楚長歌神色凝重道:“鸞鳳閣曾與瑤池有過約定,鸞鳳閣的鳳女和鳳主,必須要以出閣的方式,受萬人觀摩,不能有冰清玉潔之身。而鳳主和代鳳主若是未出閣前私自與男子下山,便要遭受萬人**之刑。而與鳳主、代鳳主接觸的那名男子,也要被處以宮刑。”
“什麼?”徐翎驚叫一聲,神色駭然望着楚長歌,大喝道:“鳳主、代鳳主接受萬人**,而我要處以宮刑?宮刑不就是司馬遷所受的罪麼?”

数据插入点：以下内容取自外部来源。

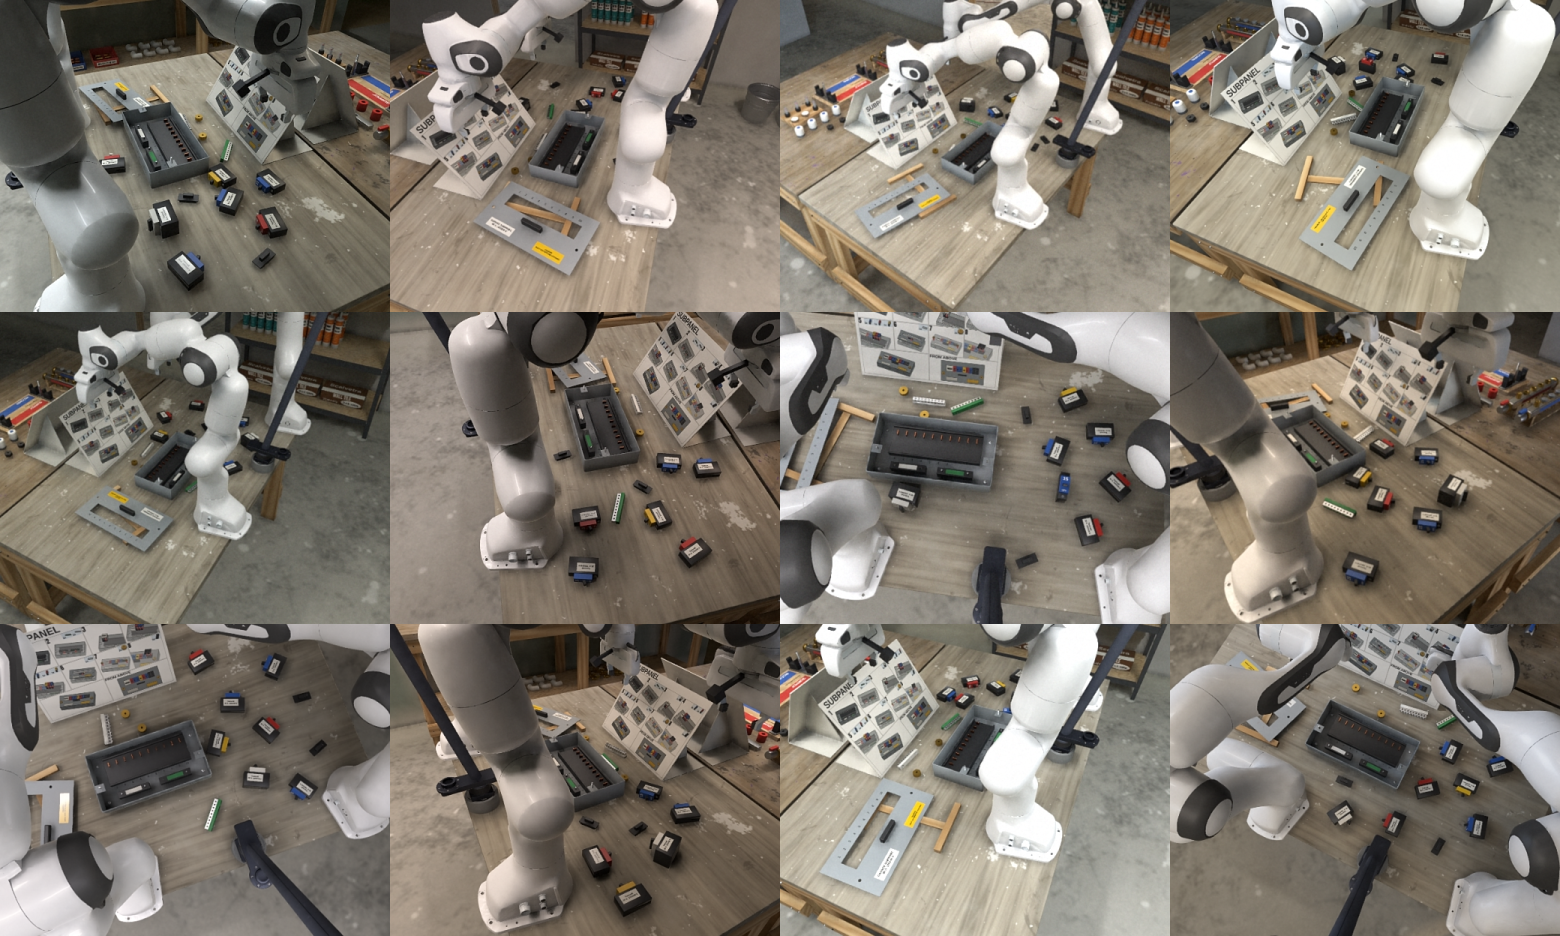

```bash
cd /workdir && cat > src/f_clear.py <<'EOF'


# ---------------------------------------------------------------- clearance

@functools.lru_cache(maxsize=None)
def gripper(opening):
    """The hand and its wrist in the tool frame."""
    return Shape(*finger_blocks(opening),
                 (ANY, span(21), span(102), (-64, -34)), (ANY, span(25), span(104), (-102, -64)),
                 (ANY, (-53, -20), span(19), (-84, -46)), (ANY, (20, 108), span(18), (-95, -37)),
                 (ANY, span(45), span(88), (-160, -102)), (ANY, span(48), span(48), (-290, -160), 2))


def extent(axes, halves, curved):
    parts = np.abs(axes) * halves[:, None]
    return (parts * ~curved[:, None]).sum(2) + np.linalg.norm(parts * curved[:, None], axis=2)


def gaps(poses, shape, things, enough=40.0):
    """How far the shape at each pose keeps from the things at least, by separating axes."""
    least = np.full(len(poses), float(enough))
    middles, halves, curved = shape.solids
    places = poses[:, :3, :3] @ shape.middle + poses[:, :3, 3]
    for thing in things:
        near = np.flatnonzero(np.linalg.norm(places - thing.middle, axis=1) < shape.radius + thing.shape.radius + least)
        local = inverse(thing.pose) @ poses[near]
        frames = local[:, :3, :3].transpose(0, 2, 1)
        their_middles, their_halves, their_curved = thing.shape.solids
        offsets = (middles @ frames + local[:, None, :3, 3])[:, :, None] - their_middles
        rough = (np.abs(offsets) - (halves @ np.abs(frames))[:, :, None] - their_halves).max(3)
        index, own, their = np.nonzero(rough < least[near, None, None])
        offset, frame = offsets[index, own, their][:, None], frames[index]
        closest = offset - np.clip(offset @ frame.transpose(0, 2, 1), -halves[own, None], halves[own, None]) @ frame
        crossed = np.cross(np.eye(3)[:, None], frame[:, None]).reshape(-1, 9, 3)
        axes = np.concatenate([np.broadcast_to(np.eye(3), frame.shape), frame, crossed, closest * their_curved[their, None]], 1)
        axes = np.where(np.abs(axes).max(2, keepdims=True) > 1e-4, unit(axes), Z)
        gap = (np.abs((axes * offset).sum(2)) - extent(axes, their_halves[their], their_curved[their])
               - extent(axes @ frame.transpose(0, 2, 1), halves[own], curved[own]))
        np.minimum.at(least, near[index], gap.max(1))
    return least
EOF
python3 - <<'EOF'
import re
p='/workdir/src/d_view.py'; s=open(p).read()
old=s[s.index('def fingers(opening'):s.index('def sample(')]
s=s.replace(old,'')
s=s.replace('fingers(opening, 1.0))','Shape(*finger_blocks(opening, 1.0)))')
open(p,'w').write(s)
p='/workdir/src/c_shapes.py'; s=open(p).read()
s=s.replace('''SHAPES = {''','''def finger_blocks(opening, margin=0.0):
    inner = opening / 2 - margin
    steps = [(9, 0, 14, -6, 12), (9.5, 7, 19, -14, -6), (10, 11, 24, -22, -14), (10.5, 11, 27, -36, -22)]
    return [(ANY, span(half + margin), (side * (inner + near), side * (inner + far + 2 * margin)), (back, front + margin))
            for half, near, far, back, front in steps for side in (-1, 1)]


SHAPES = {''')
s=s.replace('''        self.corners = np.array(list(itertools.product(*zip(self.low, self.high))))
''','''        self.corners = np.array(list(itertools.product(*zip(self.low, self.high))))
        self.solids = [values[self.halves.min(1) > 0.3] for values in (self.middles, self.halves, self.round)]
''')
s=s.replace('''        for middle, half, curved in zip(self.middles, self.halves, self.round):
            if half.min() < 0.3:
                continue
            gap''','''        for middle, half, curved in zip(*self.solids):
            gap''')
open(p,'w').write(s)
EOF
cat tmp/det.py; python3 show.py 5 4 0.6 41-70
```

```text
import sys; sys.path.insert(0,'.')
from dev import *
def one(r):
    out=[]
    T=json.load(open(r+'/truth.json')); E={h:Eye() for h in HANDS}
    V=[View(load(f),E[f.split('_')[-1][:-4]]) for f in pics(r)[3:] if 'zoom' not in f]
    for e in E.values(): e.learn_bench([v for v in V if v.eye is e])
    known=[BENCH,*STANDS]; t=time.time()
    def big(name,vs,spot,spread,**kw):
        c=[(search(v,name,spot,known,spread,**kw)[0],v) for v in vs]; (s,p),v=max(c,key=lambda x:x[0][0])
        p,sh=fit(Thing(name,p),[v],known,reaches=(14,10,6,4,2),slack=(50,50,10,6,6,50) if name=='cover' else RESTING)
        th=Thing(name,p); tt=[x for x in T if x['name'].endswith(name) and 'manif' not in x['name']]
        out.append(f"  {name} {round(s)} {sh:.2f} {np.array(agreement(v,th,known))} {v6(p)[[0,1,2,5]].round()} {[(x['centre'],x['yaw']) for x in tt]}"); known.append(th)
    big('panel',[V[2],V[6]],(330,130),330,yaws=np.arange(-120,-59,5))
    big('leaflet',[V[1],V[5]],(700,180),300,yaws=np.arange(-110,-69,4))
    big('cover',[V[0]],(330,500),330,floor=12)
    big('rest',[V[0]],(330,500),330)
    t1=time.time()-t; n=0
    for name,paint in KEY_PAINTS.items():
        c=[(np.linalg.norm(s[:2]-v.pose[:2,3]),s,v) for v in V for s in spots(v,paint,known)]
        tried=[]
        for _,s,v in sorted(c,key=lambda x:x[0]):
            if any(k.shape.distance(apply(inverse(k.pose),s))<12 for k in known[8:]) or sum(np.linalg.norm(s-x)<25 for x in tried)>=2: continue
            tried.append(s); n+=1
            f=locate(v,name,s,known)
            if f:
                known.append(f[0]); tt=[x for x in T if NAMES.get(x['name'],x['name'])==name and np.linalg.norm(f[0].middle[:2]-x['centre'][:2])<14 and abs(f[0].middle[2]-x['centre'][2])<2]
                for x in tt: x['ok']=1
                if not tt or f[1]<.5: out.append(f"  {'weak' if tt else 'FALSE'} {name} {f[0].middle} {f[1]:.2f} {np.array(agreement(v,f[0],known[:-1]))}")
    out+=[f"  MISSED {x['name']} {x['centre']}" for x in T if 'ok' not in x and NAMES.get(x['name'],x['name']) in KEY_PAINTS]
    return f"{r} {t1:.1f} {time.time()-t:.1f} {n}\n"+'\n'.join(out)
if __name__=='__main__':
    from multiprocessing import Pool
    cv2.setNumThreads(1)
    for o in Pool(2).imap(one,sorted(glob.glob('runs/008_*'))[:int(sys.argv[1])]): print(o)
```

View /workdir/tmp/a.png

徐翎忍不住低頭看了一眼自己的命根子,還好此刻完好無損。身旁柳素素看着徐翎這個舉動,立即撇過頭,一臉羞紅道:“你可是聖女東牀,誰敢斷你那玩意?”
楚長歌訕訕笑了笑,望着柳素素道:“不愧是斬斷了情道的人,果然夠爺們。”
“鏘。”柳素素二話不說,直接一劍刺了過去。
而就在他們倆打鬧之時,徐翎卻已經神色凝重望了眼在場衆人。這是仙闕瓊樓的頂級包廂,這裡面的所有人都是沈洛的朋友。但,並不代表這些人都與徐翎也能成爲朋友。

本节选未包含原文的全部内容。